Subcutaneous sumatriptan is the reference standard for the acute treatment of cluster headache (3). Sumatriptan, a selective 5-HT_1B/1D receptor agonist, penetrates poorly into the CNS and is believed to act peripherally by inducing vasoconstriction in large cerebral blood vessels and by blocking neurogenic inflammation within the trigeminovascular system. Nevertheless, sumatriptan may, at least in some circumstances, act centrally, as suggested by reports of acute oral, neck and trunk dystonia, akathisia (4–8), and resolution of essential and symptomatic palatal myoclonus after subcutaneous and oral (but not intranasal) administration (9–11). Interestingly, ³H-sumatriptan-binding sites are widely diffused throughout the human brain, especially in the basal ganglia, where they seem to be involved in the presynaptic regulation of excitatory (glutamate), inhibitory (GABA) and peptidergic neurotransmitters (12–15). In fact, besides the visual cortex (layers II–III), the highest density of specific ³H-sumatriptan-binding sites has been found in the substantia nigra and medial globus pallidus, where their density is almost threefold that in areas crucially involved in migraine pathogenesis, such as the trigeminal nucleus caudalis, nucleus tractus solitarius, area postrema and periacqueductal grey (12–14).

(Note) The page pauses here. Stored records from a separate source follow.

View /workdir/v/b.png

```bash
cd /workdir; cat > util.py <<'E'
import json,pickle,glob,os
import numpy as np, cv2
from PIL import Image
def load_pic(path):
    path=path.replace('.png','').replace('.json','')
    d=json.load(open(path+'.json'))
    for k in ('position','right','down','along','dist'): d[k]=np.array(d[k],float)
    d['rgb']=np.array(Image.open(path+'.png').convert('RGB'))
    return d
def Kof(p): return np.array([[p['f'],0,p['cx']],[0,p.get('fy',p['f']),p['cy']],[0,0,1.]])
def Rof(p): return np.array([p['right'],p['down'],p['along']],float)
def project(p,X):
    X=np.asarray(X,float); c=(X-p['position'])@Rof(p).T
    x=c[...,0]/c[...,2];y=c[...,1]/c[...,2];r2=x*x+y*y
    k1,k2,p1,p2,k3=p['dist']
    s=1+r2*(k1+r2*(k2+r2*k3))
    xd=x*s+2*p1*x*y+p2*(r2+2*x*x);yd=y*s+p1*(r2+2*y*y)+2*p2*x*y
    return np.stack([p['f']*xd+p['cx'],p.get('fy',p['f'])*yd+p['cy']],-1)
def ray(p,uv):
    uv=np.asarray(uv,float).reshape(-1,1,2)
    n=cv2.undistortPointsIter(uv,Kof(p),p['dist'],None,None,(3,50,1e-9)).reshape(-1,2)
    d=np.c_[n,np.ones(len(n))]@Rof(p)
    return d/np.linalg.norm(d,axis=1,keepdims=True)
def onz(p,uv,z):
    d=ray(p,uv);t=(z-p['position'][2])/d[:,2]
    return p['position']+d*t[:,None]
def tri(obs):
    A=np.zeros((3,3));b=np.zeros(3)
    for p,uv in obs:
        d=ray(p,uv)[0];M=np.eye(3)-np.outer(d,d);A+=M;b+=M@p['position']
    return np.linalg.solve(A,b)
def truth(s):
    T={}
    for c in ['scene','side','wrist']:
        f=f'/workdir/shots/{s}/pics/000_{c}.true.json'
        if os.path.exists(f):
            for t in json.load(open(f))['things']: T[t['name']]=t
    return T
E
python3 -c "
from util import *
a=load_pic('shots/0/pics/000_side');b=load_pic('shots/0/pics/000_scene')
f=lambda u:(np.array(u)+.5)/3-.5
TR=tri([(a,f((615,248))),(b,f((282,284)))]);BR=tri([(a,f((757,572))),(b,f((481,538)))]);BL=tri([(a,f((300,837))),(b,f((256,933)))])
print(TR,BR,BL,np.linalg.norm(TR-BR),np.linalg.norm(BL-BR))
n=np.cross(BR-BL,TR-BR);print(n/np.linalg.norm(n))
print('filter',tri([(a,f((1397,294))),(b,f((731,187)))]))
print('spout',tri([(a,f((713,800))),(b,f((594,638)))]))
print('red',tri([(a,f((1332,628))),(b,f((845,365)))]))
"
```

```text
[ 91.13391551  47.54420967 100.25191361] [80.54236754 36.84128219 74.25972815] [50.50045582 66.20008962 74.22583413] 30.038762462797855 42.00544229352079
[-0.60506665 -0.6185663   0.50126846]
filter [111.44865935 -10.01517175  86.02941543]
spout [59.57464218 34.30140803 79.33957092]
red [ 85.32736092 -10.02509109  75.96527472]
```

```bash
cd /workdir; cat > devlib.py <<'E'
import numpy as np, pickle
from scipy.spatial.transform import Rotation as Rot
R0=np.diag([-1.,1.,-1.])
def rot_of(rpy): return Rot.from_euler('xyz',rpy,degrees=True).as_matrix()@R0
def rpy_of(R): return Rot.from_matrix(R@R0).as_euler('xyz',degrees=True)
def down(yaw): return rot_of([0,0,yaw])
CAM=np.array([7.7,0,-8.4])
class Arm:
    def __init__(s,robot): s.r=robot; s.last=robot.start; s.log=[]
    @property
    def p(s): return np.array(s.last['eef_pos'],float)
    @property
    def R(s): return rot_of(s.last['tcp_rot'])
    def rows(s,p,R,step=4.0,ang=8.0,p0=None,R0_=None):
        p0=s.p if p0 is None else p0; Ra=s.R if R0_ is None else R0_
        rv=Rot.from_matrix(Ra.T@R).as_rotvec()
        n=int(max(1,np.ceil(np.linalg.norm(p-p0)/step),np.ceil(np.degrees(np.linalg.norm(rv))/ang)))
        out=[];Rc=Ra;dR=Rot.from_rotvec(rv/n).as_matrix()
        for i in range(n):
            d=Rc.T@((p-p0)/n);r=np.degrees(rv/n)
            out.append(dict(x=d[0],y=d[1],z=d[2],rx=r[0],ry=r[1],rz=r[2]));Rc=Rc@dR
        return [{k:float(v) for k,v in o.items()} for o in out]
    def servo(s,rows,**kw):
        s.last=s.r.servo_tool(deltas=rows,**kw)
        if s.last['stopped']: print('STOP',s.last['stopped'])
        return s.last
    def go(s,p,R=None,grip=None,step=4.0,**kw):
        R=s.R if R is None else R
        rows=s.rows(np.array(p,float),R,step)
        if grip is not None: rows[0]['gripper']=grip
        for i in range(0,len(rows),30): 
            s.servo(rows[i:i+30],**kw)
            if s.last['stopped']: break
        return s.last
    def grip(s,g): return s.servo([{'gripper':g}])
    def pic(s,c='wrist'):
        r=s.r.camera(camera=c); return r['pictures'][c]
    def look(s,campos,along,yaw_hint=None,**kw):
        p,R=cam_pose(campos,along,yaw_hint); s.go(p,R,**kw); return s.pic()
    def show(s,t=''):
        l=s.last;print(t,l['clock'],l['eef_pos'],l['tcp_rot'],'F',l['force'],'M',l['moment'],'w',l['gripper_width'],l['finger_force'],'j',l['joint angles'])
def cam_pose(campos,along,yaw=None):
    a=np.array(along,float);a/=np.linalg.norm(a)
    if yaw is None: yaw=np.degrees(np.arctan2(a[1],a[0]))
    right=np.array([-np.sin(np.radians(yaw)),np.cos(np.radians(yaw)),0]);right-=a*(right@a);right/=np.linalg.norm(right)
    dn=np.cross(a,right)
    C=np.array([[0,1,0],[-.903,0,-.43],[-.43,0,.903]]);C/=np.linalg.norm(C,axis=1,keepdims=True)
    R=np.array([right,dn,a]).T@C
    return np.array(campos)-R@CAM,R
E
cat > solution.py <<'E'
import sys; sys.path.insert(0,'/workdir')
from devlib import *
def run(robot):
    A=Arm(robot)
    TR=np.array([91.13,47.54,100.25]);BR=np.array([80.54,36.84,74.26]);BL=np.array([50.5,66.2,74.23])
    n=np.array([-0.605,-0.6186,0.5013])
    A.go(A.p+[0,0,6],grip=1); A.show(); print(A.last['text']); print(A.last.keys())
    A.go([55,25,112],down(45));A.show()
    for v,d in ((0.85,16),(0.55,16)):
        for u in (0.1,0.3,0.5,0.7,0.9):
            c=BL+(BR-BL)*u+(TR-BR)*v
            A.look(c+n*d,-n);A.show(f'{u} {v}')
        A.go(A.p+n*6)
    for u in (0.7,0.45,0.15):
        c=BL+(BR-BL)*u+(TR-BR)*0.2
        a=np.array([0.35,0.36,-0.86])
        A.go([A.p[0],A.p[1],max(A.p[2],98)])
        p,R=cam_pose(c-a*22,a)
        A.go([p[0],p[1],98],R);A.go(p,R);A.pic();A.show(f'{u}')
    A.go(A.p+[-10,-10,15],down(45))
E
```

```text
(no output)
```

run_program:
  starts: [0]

How sumatriptan caused spontaneous laughter in our patient remains unclear. Spontaneous emotional laughter involves the amygdala, thalamic/hypothalamic and subthalamic areas and the dorsal tegmental brainstem and is coordinated by a centre located in the dorsal area of the upper pontine mesencephalon, an area inhibited by motor frontal afferents (1). Pathological laughter arises from chronic disinhibition of the laughter-generating circuitry by lesions involving the internal capsule and basal ganglia, substantia nigra, caudal hypothalamus and (double-sided) pyramidal tract (1). In our patient sumatriptan could therefore have caused pathological laughter by stimulating 5-HT_1B/1D receptors within the basal ganglia. 5-HT_1B receptors are highly expressed presynaptically on striatonigral projecting neurons containing dynorphin, on striatopallidal projecting neurons containing dynorphin, substance P and enkephalin, and on cortical glutamatergic outflow to subcortical areas (12–14). Acute sumatriptan stimulation of 5-HT_1B/1D receptors within the basal ganglia might therefore have subcortically suppressed the cortical frontal inhibitory afferents, thereby exerting a releasing effect on brainstem areas generating laughter. An interesting question in our patient is whether genetic factors might have increased the susceptibility of 5-HT_1B/1D receptors within the CNS.

Our report of sumatriptan-induced pathological laughter in a patient with cluster headache therefore confirms that sumatriptan can act on the extrapyramidal circuitry and underlines that as well as arising from CNS lesions or stimulation, pathological laughter can appear as an acute, transient drug-induced phenomenon.